Existem alguns tipos de tonturas que estão relacionadas a labirintite, são elas:

labirintite

Vertigem paroxística benigna

Provavelmente o tipo de tontura mais comum, consiste na desordem dos arranjos de cristais presentes na cavidade auditiva, que são responsáveis pela orientação da posição em nossa cabeça. Quando desordenados, os cristais causam tontura, isso pode ocorrer devido à traumatismos cranianos ou por alterações metabólicas causadas pela hipertensão ou diabetes.

Migrânea vestibular

Se manifesta comumente em pessoas que sofrem de enxaqueca.

Síndrome de Ménière

Essa síndrome apresenta-se devido às alterações metabólicas no organismo, causados por algumas doenças, ou devidos aos maus hábitos alimentares, especialmente a ingestão excessiva de açúcar.

Causas

Ainda não é possível se ter total clareza acerca das causas da labirintite, porém, os casos apontam que infecções e inflamações estão intimamente ligados com os principais casos da doença, como o resfriado por exemplo. Outros fatores mais raros também podem estar ligados a doença, como tumores, doenças neurológicas, compressões mecânicas, alterações genéticas, alergias ou o uso inadequado de medicamentos que podem contribuir para a degradação da saúde do ouvido.

As causas da labirintite podem ser divididas em três tipos, são eles:

  • Virais: provenientes de vírus que entram em contato com o organismo através da boca, nariz ou vias respiratórias;
  • Bacterianas: quando a bactérias invadem o labirinto da cavidade auditiva, muitas vezes podendo ser causado pela meningite;
  • Emocionais: causado pelo estresse.

Fatores de risco

No tocante a labirintite, alguns fatores podem contribuir para o seu surgimento, alguns deles são:

  • Ter idade superior a 40
  • Hipoglicemia
  • Colesterol alto
  • Hipertensão
  • Diabetes
  • Triglicérides
  • Otite
  • Consumo exagerado de álcool
  • Tabagismo
  • Consumo exagerado de açúcar
  • Má alimentação
  • Jejum prolongado

Sintomas da labirintite

O sintoma mais comum, e também o principal, se chama vertigem, que se ocorre quando se tem a sensação que tudo seu redor está girando. Junto à vertigem, podem vir outros sintomas, confira:

  • Tontura
  • Náuseas
  • Vômito
  • Sudorese
  • Alterações
  • Perda de audição
  • Desequilíbrio
  • Zumbidos no ouvido
  • Audição diminuída
  • Queda de cabelo

Em sua fase aguda, a doença costumar manifestar – se de maneira repentina, podendo ter duração de minutos ou horas, tudo vai depender da intensidade da crise.

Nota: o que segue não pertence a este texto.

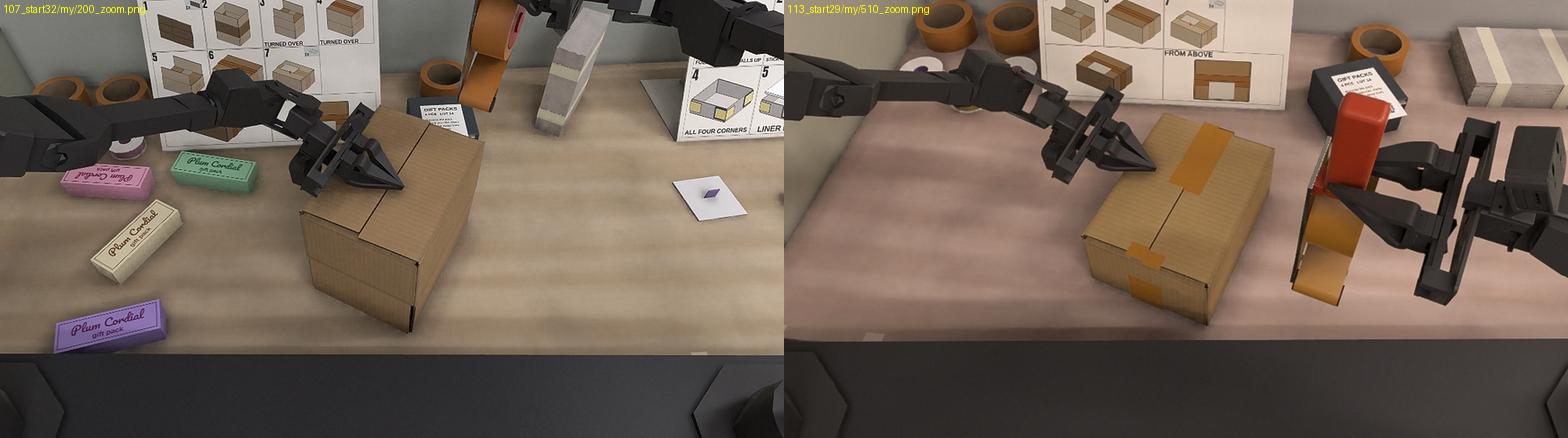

Em casos de gripe ou resfriado, os sintomas da doença costumas aparecer um ou duas semanas depois.

Na consulta médica

É importante você procuração o profissional adequado para o seu problema, no caso da labirintite, os especialistas que podem te ajudar são:

  • Clínico geral

Diagnóstico da labirintite

O profissional irá realizar algumas perguntas para você acerca dos sintomas sentidos, porém na grande maioria dos casos isso não é possível diagnosticar a doença. Dessa forma, o médico necessitará de exames físicos e neurológicos para ter um diagnóstico mais assertivo da doença. Em casos mais específicos, pode-se suspeitar de que outras doenças possam estar causando os sintomas da labirintite, nesses casos exames mais específicos para sanar a dúvida.

Exames

Como dito anteriormente, em casos específicos é possível que o médico desconfie da presença de outras doenças no organismo, que podem estar causando os sintomas da labirintite. Alguns desses exames para identificar outras doenças são:

  • Eletrocardiograma;
  • Eletronistagmografia;
  • Tomografia da cabeça;
  • Exames de audição;
  • Ressonância magnética da cabeça;
  • Estímulo de calor para testar os reflexos dos olhos.

Tratamento de labirintite

Nos casos mais comuns da doença, os sintomas desaparecem sozinhos em um curto período de tempo, ou pode demorar até algumas semanas para isso. Em casos mais específicos, como a labirintite causada por infecção bacteriana, será necessário a ingestão de antibióticos. Lembrando que os medicamento só devem ser ingeridos após prescrição médica.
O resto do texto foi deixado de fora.